Sunday, November 27, 2016

Hemoencephalography, Creativity, and the Trading Zone

Imagine a child diagnosed with attention deficit disorder (ADD).  Unable to sustain concentration, ADD impairs school performance, but also interferes with social life.  Lowered attention often brings diminished impulse control and unwanted consequences in relationships.  Our child, depicted above, is connected to a biofeedback unit that measures small changes in forehead skin temperature that reflect activation of the brain's executive center, our prefrontal cortex.  This hemoencephalography feedback controls a movie watched on the computer screen.  When the child's emotions are engaged by the movie and the forehead temperature drops as a result, the movie stops.  To continue playing the movie, the child must sustain a neutral, quiet focus.  Over time, the child learns to keep the movie going, building the capacity to flexibly shift between emotional, limbic processing and frontal, executive processing.

Why is this important?  As Kotler notes, heightened concentration and absorption in activity is a gateway to the flow state, the state we know as being "in the zone".  He observes an interesting relationship between flow state and creativity:  in flow, we have heightened focus, but diminished self-focus.  In other words, we turn off our self-critical, self-conscious activities and instead lose ourselves in what we are doing.  If our child became frustrated with the movie turning off, for example, and criticized himself for not being able to keep it going, the movie would remain paused.  Only an absorbed, calm, neutral focus on the movie can make the movie move.

I first encountered hemoencephalography (HEG) feedback when I heard of Dr.
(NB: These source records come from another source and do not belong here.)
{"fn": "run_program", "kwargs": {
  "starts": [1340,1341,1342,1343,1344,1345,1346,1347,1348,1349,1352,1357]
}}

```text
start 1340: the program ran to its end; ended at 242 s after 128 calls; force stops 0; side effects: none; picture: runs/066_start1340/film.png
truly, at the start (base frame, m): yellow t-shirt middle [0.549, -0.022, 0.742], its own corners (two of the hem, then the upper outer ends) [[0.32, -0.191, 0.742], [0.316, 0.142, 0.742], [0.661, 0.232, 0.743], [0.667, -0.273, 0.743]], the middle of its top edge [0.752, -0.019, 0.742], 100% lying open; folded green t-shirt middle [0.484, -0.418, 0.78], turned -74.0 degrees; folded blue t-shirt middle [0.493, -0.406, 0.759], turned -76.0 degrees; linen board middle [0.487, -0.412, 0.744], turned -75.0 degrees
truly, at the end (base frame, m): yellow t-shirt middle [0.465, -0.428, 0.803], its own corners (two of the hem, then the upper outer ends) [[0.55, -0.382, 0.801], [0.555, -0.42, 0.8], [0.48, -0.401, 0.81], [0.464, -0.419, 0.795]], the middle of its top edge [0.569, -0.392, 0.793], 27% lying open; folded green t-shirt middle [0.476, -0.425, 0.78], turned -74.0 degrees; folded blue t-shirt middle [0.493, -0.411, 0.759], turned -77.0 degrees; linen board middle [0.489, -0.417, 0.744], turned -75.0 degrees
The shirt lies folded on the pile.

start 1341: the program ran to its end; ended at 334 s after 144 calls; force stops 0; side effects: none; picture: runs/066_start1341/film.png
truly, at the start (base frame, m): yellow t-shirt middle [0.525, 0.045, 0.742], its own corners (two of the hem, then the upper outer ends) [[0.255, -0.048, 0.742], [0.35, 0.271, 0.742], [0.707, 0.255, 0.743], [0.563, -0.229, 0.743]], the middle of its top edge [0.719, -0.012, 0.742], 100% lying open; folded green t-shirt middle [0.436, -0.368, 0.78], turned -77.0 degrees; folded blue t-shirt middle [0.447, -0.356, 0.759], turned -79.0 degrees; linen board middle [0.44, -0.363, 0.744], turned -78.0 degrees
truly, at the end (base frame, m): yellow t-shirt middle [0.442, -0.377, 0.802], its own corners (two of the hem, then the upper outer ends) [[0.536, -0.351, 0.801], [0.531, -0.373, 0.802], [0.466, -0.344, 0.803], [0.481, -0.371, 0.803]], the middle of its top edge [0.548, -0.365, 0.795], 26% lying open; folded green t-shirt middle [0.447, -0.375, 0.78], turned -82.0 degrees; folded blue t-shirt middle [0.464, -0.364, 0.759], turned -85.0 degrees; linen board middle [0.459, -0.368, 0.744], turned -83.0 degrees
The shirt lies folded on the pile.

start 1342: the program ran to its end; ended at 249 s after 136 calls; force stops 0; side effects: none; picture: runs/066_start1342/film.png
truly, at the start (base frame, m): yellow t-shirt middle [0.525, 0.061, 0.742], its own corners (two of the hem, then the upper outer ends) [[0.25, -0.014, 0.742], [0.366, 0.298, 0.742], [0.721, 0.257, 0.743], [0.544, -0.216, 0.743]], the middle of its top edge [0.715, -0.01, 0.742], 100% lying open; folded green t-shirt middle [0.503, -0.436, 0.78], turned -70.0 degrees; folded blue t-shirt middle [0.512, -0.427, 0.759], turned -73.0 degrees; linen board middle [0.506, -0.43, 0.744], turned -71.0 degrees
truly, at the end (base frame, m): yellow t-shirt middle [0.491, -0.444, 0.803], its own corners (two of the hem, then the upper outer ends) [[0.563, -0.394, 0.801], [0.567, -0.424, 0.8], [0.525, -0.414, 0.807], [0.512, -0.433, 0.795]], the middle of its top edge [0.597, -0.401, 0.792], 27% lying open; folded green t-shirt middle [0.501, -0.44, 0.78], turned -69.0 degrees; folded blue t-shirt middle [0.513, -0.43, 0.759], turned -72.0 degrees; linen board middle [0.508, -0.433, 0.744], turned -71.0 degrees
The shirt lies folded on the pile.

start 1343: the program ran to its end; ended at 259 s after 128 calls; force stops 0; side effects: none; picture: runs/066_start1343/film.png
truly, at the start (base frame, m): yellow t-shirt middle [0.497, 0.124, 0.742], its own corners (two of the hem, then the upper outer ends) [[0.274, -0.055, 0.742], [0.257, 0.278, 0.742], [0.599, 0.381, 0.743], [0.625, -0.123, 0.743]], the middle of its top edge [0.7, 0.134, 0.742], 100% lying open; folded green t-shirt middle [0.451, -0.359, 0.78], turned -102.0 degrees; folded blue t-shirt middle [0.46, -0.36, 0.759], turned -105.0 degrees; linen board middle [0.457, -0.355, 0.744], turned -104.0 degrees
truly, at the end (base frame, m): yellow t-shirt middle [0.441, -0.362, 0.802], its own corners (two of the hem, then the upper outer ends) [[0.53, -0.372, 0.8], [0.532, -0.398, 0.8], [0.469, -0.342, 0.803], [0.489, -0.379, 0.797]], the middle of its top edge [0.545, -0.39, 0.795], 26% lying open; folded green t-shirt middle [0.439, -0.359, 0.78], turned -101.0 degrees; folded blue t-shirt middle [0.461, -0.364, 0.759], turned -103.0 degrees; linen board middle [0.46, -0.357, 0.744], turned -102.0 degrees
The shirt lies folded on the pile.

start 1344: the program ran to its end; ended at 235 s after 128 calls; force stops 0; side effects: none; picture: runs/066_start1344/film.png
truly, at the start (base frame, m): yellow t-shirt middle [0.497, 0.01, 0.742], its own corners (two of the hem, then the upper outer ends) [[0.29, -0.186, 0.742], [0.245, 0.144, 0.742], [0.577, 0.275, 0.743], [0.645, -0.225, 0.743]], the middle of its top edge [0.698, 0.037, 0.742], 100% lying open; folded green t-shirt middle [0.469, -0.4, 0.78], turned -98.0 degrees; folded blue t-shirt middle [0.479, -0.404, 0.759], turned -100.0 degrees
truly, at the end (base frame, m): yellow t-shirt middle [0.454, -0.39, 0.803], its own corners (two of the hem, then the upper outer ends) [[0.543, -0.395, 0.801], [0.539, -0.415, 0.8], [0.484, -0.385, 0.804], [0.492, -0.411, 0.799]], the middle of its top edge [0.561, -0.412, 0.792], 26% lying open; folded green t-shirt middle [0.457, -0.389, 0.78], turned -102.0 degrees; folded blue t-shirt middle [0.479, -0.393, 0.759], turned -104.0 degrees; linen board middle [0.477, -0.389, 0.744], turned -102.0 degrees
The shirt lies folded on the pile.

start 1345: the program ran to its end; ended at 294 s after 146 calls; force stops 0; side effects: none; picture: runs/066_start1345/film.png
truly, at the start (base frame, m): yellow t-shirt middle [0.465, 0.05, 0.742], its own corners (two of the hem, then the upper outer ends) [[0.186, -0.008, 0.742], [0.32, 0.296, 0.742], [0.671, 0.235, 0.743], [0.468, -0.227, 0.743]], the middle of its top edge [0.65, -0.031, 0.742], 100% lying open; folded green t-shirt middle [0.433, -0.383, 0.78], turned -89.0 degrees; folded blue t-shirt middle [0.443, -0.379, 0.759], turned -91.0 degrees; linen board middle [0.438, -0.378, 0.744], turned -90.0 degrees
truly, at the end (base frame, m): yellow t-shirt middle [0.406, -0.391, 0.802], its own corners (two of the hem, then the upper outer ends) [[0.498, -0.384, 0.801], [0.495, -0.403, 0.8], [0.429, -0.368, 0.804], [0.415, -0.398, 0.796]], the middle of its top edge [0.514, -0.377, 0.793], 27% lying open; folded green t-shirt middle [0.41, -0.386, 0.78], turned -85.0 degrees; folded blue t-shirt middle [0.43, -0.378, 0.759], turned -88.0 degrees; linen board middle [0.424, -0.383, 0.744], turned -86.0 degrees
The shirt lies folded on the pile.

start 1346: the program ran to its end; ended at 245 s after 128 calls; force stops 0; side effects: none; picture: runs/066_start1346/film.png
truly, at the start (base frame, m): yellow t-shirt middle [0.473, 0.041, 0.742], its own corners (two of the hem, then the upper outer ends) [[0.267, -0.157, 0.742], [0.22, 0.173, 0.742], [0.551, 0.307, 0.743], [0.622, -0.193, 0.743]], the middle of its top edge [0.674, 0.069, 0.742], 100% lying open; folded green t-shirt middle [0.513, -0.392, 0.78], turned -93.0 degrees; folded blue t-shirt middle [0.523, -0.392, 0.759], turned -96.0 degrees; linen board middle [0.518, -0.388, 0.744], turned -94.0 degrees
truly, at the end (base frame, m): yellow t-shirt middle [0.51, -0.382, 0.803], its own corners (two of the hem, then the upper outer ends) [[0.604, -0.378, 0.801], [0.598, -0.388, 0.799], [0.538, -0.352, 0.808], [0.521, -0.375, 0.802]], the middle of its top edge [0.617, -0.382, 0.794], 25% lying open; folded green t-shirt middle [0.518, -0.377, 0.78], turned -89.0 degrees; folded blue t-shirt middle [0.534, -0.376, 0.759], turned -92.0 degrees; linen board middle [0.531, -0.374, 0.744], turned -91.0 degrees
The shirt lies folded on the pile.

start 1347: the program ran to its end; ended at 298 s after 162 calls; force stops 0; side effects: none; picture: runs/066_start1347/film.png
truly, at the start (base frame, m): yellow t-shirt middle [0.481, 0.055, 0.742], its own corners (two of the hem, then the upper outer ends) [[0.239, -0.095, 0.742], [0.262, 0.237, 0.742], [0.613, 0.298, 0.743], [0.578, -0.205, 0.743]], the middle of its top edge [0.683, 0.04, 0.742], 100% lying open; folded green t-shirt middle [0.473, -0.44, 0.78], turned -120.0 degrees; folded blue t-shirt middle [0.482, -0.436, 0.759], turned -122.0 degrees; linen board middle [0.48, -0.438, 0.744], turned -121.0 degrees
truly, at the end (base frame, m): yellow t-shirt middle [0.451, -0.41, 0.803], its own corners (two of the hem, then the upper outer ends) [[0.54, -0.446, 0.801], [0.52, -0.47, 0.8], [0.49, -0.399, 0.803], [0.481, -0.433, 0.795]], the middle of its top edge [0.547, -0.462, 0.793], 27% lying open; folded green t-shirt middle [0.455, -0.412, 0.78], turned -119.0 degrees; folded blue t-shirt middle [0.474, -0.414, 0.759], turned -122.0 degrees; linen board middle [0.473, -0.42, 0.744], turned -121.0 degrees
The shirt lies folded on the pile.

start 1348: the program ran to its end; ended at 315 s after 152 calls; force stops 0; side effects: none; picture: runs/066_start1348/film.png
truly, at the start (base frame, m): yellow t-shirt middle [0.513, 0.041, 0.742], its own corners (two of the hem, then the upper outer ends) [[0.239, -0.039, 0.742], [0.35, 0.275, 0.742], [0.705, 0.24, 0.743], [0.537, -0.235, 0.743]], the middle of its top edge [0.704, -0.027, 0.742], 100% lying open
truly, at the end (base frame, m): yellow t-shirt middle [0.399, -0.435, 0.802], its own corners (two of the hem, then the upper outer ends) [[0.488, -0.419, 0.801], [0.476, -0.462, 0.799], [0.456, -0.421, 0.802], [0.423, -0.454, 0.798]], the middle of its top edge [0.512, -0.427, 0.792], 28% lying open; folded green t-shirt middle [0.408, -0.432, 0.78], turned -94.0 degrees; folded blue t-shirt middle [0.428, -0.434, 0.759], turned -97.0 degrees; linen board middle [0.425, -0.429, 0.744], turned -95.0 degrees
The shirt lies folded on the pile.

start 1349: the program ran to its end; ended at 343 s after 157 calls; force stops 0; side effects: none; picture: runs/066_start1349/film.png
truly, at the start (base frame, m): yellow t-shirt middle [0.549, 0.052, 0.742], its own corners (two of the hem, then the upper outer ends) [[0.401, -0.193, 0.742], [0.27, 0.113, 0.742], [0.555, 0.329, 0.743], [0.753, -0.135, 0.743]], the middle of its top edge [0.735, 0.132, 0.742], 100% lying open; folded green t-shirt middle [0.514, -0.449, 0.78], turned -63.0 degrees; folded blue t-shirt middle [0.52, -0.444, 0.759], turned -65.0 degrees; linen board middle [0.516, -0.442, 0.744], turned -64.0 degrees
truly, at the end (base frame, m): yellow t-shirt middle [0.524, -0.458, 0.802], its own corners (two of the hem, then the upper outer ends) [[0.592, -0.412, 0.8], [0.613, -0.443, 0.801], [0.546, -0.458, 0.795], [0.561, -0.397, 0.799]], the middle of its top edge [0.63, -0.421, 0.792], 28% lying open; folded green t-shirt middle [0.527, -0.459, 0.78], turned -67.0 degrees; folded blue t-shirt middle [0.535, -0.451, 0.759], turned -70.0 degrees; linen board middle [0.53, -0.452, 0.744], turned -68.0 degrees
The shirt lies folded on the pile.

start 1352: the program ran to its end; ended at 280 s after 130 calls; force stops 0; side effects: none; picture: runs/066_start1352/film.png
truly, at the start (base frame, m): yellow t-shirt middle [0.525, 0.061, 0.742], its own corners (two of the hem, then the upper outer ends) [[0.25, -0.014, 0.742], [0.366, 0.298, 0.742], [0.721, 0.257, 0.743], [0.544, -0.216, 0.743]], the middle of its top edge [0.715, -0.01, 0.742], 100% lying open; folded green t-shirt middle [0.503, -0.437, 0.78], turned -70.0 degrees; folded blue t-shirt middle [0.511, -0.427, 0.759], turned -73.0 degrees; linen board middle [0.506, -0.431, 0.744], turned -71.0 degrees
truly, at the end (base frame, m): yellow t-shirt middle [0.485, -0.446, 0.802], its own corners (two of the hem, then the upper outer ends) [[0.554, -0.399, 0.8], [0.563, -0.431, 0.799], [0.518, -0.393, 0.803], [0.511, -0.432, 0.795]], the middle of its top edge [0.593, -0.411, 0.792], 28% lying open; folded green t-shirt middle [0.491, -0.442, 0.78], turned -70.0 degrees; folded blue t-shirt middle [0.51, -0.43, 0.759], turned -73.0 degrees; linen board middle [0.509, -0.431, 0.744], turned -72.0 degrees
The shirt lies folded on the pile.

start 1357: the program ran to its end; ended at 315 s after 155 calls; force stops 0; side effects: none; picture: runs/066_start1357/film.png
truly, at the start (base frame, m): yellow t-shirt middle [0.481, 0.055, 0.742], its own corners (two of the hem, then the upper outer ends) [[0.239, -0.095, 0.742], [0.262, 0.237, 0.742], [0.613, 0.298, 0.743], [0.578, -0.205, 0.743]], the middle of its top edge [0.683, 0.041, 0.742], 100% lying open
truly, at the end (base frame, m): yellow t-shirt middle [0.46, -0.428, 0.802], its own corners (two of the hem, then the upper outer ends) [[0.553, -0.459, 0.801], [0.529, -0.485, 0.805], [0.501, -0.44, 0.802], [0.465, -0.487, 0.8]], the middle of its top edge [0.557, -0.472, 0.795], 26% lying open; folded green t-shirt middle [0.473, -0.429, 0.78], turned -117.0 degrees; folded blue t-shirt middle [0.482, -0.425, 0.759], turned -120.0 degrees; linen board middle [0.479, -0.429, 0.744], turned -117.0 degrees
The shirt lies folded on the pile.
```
Jeffrey Carmen's work with migraine patients.  Interestingly, shifting blood flow patterns is significantly helpful in controlling migraines.  That same technology was helping children with ADD and, I later learned, was helpful in helping autistic children with their executive functioningAs I wrote on this blog, this raised the possibility that HEG feedback could similarly train traders for enhanced attention and self-control, minimizing distractions and impulsive overtrading.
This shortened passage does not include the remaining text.